The critic showed up. “My husband was sitting in the audience and noticed a man who looked rather newspaper-ish, with a pencil and paper. He went up to him at intermission and said, ‘Are you by any chance Tim Page?’ and he said, ‘I am.’ Well, you can imagine. He came right back to us backstage and said, ‘Guys, you won’t believe this, but Tim Page is in the audience and he is writing a review.'”

He wrote that the quartet “performed brilliantly,” saying: “One couldn’t have asked for more persuasive, more unified and more yearningly lyrical playing.”

“It’s little breaks like that – these fabulous, wonderful, exuberant moments – that mean so much in the professional life of a group, especially in Maine where you are a little isolated,” Adams said.

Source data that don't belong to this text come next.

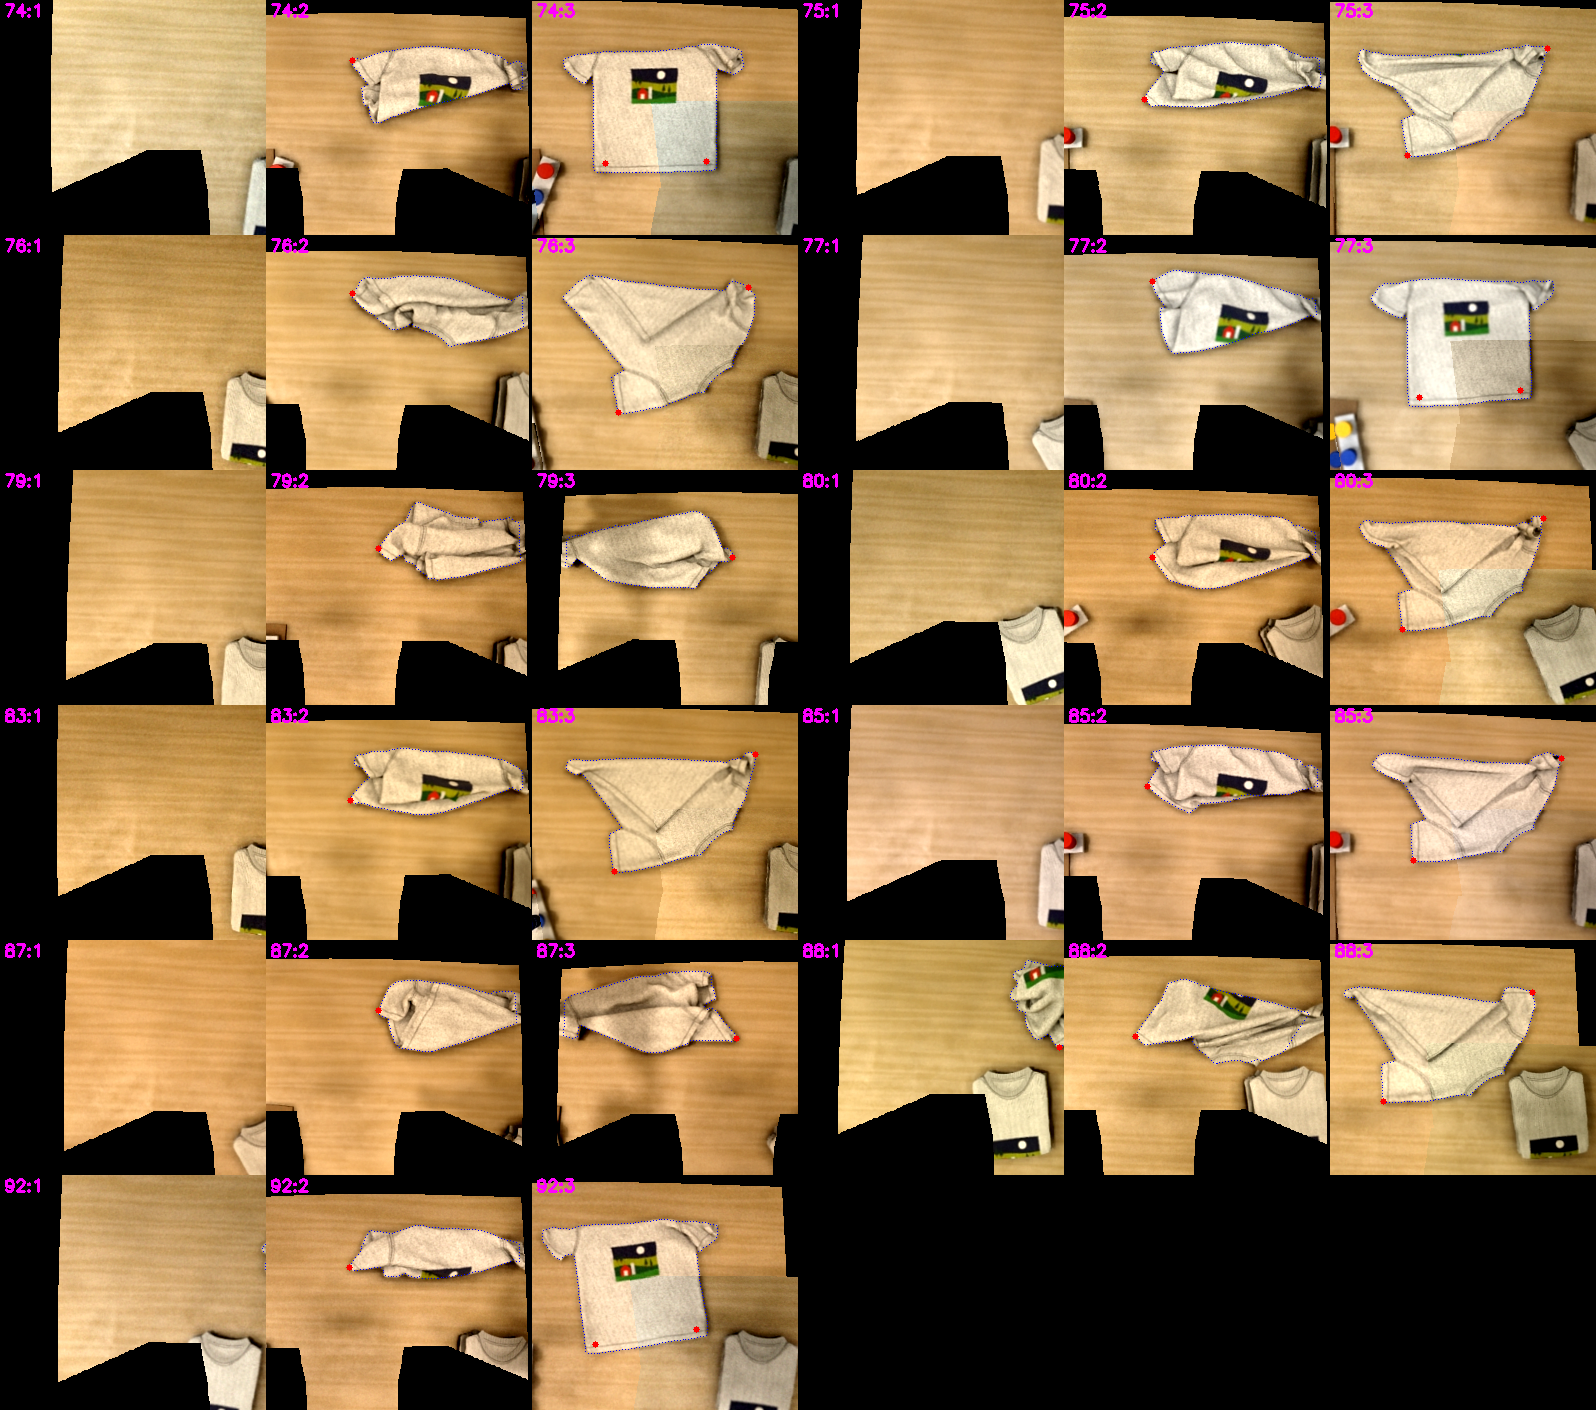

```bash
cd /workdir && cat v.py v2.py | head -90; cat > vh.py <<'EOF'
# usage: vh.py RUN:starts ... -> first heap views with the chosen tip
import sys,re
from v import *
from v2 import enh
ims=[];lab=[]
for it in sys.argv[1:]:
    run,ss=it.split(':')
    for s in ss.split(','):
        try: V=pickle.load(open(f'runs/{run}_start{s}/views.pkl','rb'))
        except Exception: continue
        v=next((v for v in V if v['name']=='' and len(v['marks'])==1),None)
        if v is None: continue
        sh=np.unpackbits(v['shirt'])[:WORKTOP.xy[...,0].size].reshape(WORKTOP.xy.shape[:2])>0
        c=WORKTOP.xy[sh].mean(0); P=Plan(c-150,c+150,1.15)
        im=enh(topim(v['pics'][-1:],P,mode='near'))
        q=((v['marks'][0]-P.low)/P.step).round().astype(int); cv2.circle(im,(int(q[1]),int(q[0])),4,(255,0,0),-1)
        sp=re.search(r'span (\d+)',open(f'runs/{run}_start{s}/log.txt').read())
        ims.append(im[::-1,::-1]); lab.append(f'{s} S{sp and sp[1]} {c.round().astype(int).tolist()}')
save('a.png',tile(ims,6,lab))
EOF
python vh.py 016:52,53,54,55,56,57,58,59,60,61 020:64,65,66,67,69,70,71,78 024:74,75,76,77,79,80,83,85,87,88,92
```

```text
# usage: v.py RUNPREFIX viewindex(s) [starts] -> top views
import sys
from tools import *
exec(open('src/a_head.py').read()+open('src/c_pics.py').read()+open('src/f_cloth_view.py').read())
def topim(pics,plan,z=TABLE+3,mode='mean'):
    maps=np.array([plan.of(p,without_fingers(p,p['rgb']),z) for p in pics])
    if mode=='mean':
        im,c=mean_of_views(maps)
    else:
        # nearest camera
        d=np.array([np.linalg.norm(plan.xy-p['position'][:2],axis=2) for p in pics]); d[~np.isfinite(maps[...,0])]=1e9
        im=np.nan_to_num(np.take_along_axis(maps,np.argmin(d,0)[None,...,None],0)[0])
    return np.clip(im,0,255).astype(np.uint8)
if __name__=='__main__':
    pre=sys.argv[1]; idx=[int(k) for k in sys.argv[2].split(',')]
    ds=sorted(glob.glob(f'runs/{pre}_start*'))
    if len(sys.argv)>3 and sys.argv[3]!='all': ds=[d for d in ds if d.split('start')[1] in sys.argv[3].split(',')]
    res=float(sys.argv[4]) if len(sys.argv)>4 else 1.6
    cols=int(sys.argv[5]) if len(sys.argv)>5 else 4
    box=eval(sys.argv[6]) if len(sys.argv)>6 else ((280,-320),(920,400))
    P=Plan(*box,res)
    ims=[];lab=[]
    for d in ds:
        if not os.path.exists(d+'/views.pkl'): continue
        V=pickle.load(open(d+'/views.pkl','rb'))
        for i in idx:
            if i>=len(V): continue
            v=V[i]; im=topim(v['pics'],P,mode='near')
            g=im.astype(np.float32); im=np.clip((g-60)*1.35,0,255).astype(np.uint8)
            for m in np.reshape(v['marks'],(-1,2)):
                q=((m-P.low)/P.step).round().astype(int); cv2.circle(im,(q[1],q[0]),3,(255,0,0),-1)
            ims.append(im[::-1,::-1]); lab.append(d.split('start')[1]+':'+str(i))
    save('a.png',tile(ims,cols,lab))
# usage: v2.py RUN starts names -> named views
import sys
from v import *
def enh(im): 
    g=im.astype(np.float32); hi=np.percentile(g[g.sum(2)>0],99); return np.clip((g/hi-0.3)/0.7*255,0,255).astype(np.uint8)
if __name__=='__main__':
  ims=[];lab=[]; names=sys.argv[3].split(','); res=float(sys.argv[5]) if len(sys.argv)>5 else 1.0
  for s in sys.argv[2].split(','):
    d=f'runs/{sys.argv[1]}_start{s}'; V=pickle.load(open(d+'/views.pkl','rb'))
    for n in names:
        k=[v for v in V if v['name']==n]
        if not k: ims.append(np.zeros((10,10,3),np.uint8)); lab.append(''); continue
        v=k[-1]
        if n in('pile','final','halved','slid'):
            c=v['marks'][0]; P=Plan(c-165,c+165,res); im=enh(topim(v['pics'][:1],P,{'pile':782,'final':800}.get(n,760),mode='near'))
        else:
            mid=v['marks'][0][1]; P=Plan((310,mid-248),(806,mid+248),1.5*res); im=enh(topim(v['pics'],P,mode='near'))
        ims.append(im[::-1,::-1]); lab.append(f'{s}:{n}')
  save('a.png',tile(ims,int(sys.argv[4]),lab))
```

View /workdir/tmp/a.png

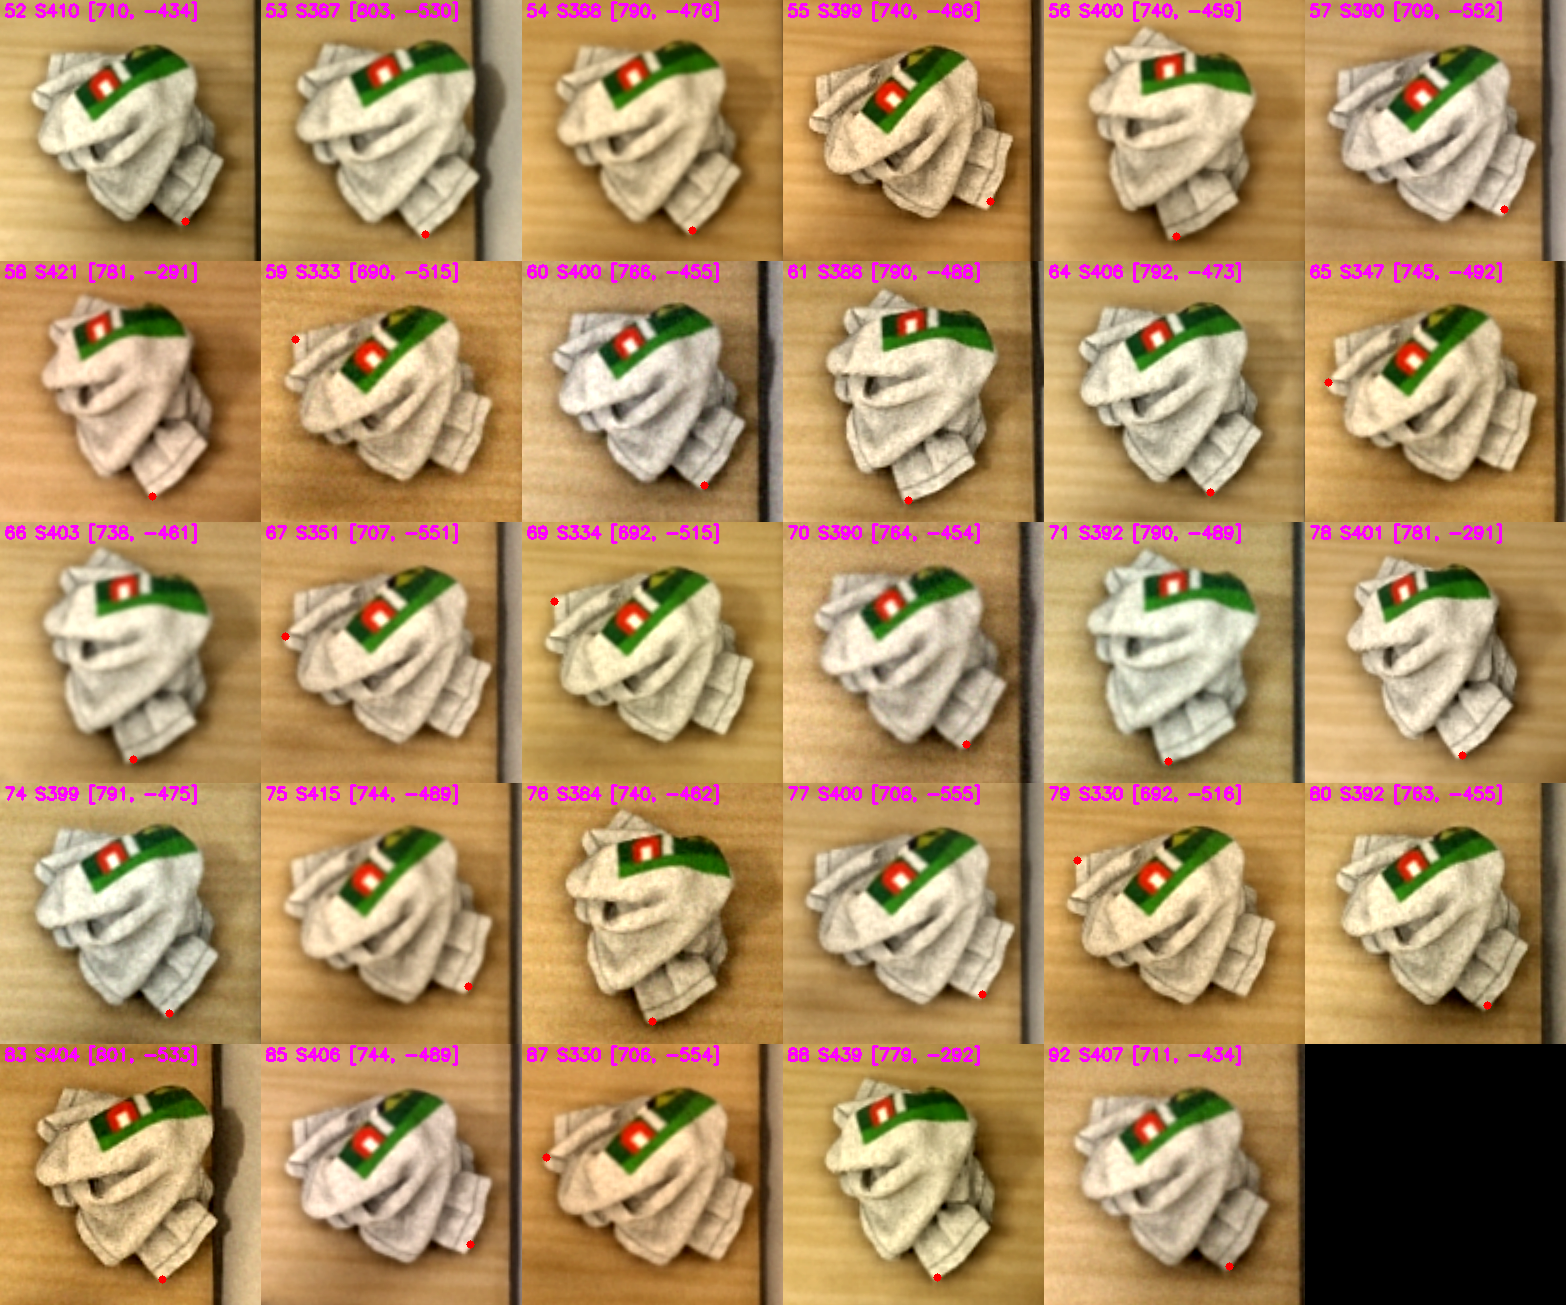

Dean Stein, who joined the quartet after Kecskemethy retired, called Adams an ideal collaborator, because she offers her own ideas while welcoming the ideas of others. “Trying out these different ideas, rooted in positive interactions, brings a great joy to working together. It results in performances where I can look over at Julia to share a smile over a phrase we play together and know in advance how much we will enjoy playing it for the audience,” he wrote in an email.

Her legacy, he added, “will be one of steadfast promotion of musical values as inspirational to her countless students and audiences alike. Recordings she has made with the Portland String Quartet have already been tested by time and are held in high regard. In her career is the story of following your dream with everything you’ve got, and letting that, first and foremost, be its own reward.”